Being a professional model is something to be proud of, right? Not in my case, it’s actually something I hide. I was always taught the woman’s body should be covered up. I grew up believing that it was something special, to be saved for intimate times or possibly even marriage. So when I first started modeling it was very hard for me to be okay with the revealing clothes and the millions of people looking at my body.
While I worked through my issues, (mostly, because I’m still uncomfortable with going topless), my family definitely has not. It was a fascination I always hid. Growing up, I used to sneak fashion magazines into my bedroom and study the poses of the models. My mom found one of them when I was 13 and began lecturing me on the virtues of modesty.
I told her I was merely doing research and that I wouldn’t bring stuff like that into her house again. Little does she know I am in some of those same magazines right now.
I moved out when I was 18 for college. After a year of college, I dropped out to work full-time. I told my family I got a job in marketing. Most of them accepted it. When some of them started asking specifics, I told them I actually worked in fashion merchandising (it helps explain why I am so well-dressed).
I never intend to tell them what I actually do, because it will cause such an uproar that I’d probably be uninvited from family events.

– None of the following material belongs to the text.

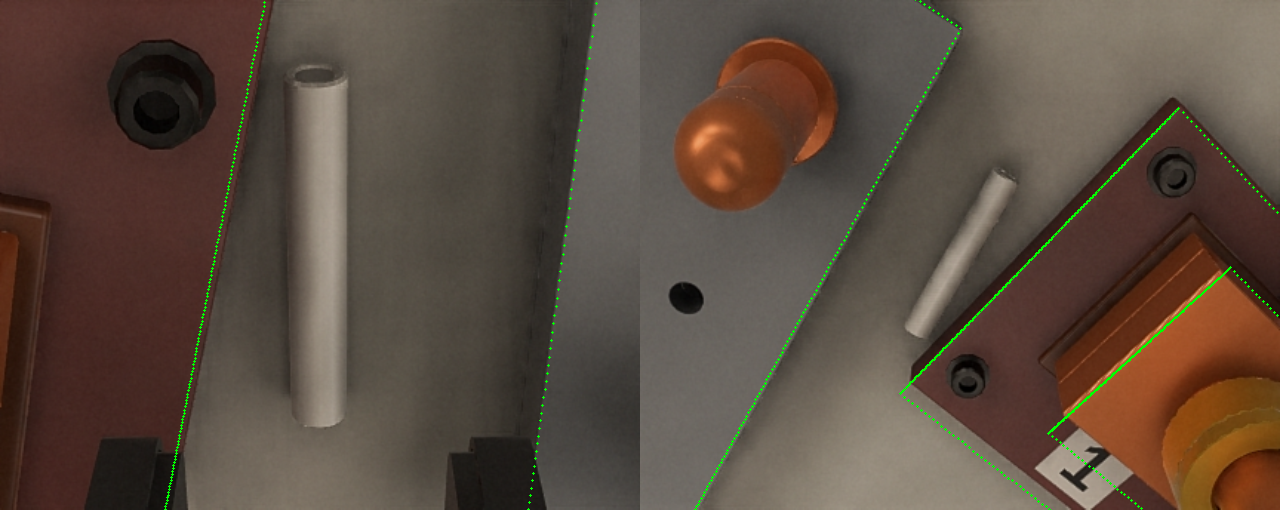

You’re probably wondering what the big deal is, right? Well, the way my family thinks, modeling is the same as prostitution. It doesn’t matter if we are having sex, we are getting paid to show skin and that is the same as being a hooker.
One time I tried to explain to my dad, who owns a business, that businesses in the fashion industry need models to sell their clothes.
“Why do they need to sell such sexy clothes? They do not. Women are already beautiful; they do not need to wear revealing clothes to attract a good mate,” and then he kisses me on my forehead and walks away.
There is no winning with them.
I mean, I love my culture and my family, but I really wish they would catch up with today’s world. Even if we choose not to dress in the latest fashions, most people do. I am merely providing a service for those who are trying to sell those clothes. If I take a picture in a short dress with sheer fabrics, that doesn’t mean I’m going to suddenly have no morals. It doesn’t mean I’m promiscuous and out looking for trouble.
I know this, and I believe that if my family would just listen they’d understand. However, they’re not known for being very open-minded and I’m not taking the chance of hoping that today is the day they change.
I’ll just continue telling them I work in marketing, fashion merchandising or makeup. What they don’t know won’t kill them.